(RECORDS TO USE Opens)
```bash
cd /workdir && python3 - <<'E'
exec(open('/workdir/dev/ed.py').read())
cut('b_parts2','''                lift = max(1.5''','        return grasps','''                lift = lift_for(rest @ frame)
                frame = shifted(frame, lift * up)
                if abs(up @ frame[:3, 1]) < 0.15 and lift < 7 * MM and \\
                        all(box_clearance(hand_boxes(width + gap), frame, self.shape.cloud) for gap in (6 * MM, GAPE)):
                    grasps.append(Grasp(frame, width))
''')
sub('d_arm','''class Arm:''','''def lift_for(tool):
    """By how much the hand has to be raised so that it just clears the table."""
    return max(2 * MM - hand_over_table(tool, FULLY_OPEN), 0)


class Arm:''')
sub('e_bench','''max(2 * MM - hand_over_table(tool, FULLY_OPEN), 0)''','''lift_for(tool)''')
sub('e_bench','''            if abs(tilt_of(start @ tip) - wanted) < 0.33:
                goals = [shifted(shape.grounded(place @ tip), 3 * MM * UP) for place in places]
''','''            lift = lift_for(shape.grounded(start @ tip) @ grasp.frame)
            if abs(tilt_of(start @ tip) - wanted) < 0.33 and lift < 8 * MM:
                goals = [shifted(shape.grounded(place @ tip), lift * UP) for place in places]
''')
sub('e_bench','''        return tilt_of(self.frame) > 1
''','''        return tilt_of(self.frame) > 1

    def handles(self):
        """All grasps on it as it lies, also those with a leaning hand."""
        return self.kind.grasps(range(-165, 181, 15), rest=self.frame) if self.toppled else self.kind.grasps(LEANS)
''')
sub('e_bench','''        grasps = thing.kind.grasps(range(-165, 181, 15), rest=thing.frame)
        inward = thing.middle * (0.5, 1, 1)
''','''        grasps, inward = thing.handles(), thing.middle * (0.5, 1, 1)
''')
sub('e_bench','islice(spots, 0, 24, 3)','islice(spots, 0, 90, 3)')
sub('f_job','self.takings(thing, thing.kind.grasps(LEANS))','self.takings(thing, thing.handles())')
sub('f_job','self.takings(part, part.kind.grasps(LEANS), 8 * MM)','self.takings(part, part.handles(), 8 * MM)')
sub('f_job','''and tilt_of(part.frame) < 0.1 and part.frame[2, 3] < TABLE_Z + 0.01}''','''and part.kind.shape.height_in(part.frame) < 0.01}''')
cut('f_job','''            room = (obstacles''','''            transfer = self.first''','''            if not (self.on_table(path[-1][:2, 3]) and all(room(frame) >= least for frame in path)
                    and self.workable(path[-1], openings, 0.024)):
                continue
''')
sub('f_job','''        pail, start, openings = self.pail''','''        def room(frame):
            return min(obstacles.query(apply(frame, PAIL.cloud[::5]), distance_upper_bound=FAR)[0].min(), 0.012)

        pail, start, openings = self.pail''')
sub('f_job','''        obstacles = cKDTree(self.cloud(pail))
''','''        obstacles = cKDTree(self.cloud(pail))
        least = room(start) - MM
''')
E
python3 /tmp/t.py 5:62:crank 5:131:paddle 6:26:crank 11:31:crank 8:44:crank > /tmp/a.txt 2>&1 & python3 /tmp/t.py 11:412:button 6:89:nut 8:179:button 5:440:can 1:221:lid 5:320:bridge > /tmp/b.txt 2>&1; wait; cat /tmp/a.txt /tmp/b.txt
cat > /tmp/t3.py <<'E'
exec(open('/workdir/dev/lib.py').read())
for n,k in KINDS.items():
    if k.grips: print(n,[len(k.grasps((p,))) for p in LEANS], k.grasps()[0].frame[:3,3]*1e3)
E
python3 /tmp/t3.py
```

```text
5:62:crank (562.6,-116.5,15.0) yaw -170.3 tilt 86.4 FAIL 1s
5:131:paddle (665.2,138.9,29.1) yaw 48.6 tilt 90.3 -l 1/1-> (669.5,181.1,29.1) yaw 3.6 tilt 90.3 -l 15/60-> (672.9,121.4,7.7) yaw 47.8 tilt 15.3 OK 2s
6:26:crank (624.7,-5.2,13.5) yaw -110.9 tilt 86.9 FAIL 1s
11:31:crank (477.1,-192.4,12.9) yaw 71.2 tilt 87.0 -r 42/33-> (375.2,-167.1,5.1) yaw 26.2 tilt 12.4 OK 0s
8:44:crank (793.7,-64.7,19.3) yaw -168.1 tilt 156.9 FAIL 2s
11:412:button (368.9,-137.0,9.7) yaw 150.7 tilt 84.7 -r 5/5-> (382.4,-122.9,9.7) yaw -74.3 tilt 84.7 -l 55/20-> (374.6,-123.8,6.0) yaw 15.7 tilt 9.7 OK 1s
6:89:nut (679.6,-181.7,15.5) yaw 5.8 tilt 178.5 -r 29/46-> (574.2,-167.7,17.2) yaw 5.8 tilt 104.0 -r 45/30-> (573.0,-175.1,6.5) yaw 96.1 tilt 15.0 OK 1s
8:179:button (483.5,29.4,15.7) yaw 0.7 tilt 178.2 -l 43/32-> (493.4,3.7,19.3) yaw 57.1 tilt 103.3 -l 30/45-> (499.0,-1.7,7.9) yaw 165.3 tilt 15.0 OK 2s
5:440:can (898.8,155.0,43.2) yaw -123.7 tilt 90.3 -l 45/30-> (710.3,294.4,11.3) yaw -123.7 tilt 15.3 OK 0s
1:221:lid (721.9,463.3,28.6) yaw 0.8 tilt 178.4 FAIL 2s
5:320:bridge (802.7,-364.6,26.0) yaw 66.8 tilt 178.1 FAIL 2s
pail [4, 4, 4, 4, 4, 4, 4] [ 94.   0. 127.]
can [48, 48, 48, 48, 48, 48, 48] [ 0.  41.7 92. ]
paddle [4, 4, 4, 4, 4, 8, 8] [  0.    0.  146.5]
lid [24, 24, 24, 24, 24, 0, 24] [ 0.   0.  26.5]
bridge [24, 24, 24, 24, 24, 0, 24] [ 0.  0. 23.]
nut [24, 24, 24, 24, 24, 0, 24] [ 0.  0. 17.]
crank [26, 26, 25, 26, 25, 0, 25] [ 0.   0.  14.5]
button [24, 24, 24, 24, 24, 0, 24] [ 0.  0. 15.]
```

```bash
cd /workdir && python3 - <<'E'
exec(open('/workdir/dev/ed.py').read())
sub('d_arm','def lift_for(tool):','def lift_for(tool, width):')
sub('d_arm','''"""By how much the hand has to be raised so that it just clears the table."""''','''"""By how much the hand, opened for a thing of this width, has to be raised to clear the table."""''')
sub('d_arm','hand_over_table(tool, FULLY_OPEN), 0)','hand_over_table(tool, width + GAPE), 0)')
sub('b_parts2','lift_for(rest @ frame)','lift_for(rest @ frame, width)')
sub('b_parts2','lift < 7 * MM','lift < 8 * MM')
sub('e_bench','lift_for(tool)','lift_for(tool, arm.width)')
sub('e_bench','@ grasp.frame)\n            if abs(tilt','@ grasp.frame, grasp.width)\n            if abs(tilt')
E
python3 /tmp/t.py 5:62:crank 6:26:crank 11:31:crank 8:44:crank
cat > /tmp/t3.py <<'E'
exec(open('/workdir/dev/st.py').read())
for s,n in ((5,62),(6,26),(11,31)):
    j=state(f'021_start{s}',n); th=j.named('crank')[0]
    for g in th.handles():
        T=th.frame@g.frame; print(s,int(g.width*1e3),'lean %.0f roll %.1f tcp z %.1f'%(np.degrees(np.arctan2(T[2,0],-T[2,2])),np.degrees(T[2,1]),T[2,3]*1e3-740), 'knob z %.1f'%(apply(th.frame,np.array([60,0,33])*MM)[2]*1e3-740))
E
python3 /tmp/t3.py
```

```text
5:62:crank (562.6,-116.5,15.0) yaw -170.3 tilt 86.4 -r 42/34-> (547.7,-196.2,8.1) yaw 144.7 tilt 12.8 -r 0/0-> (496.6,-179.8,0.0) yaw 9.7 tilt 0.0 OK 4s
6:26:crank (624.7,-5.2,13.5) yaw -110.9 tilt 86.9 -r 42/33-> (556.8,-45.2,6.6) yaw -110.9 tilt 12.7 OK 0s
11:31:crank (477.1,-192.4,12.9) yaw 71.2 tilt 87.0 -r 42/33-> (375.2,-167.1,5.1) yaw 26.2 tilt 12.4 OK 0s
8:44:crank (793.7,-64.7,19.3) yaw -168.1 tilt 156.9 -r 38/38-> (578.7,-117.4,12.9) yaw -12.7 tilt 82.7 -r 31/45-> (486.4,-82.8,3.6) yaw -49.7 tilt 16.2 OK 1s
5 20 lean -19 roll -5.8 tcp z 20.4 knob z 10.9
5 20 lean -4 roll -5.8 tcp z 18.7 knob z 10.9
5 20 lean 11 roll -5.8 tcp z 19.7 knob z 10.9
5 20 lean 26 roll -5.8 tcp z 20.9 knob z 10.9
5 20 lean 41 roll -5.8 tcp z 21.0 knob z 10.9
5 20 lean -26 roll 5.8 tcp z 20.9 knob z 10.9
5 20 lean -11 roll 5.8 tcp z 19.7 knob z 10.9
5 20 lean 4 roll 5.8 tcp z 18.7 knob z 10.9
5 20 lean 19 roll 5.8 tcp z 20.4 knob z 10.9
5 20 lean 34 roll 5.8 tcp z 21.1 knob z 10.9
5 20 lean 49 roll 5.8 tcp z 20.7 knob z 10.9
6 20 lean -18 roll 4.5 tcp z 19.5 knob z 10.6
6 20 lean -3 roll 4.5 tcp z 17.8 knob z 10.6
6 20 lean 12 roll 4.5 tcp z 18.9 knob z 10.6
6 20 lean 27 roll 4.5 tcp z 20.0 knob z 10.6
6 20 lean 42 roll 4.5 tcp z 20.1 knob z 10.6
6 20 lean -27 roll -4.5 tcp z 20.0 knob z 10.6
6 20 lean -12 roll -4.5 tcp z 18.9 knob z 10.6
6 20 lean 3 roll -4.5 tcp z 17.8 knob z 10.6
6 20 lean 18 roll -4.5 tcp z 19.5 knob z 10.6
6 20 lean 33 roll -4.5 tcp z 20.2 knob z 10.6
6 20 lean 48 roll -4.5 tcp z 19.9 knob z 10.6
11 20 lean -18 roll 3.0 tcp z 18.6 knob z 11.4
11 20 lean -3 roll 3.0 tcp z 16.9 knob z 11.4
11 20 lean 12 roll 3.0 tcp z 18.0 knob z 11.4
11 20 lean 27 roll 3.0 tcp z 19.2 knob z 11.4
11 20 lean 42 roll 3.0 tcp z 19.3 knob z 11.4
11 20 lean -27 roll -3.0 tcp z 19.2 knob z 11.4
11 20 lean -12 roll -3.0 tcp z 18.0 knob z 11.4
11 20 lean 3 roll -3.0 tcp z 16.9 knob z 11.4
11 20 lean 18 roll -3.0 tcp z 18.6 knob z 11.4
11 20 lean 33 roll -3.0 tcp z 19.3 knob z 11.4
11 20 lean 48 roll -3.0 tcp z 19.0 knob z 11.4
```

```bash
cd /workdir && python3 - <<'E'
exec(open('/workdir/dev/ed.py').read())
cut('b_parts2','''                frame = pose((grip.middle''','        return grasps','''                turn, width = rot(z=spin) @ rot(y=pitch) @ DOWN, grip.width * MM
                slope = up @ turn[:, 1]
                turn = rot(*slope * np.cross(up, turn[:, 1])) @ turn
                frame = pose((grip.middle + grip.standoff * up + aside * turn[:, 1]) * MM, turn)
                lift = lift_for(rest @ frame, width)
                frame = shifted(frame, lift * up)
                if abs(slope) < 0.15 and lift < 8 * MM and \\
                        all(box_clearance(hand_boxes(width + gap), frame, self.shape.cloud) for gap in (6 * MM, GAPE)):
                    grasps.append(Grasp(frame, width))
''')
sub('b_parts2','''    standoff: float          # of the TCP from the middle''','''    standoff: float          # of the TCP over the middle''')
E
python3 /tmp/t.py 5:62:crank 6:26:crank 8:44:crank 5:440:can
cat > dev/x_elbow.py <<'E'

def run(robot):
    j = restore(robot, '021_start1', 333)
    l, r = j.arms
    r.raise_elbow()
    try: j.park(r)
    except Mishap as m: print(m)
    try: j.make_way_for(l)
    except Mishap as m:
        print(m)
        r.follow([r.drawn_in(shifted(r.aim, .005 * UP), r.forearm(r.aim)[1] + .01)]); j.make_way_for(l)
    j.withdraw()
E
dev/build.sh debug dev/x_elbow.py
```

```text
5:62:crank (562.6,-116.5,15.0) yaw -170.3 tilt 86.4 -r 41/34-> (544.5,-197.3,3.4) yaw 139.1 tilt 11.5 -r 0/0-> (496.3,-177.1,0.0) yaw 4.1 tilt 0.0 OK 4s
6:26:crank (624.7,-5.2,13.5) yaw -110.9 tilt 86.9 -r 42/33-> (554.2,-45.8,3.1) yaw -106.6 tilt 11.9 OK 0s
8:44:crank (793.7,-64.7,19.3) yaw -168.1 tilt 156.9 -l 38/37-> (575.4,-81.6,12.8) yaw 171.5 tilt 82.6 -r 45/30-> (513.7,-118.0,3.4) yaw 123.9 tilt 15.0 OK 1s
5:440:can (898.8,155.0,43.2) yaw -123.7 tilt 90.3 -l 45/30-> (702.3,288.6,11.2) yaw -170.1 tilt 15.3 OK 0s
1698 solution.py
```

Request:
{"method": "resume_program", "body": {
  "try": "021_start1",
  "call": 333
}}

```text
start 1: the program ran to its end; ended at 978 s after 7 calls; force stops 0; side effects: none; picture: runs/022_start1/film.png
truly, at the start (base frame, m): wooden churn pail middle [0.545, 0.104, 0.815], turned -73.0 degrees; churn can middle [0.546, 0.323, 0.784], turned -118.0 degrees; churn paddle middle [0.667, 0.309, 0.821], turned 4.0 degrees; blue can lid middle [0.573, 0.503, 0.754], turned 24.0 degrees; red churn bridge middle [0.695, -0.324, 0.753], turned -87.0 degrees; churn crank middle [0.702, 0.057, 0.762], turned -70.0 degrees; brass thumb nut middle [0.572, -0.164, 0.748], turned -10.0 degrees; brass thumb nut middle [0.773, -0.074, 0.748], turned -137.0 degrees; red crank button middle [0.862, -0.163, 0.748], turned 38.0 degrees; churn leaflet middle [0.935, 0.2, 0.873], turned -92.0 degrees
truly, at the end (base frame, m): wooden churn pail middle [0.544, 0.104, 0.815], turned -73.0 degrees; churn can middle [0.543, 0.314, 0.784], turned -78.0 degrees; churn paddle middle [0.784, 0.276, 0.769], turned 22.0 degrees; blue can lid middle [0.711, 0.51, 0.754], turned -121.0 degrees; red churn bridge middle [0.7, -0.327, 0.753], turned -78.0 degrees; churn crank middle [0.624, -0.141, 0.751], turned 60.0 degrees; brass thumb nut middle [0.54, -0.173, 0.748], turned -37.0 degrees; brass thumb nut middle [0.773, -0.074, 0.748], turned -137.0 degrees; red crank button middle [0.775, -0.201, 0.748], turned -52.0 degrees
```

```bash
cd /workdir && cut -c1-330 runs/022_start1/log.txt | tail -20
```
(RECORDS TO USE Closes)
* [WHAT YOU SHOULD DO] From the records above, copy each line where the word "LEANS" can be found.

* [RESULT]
        return self.kind.grasps(range(-165, 181, 15), rest=self.frame) if self.toppled else self.kind.grasps(LEANS)
sub('f_job','self.takings(thing, thing.kind.grasps(LEANS))','self.takings(thing, thing.handles())')
sub('f_job','self.takings(part, part.kind.grasps(LEANS), 8 * MM)','self.takings(part, part.handles(), 8 * MM)')
    if k.grips: print(n,[len(k.grasps((p,))) for p in LEANS], k.grasps()[0].frame[:3,3]*1e3)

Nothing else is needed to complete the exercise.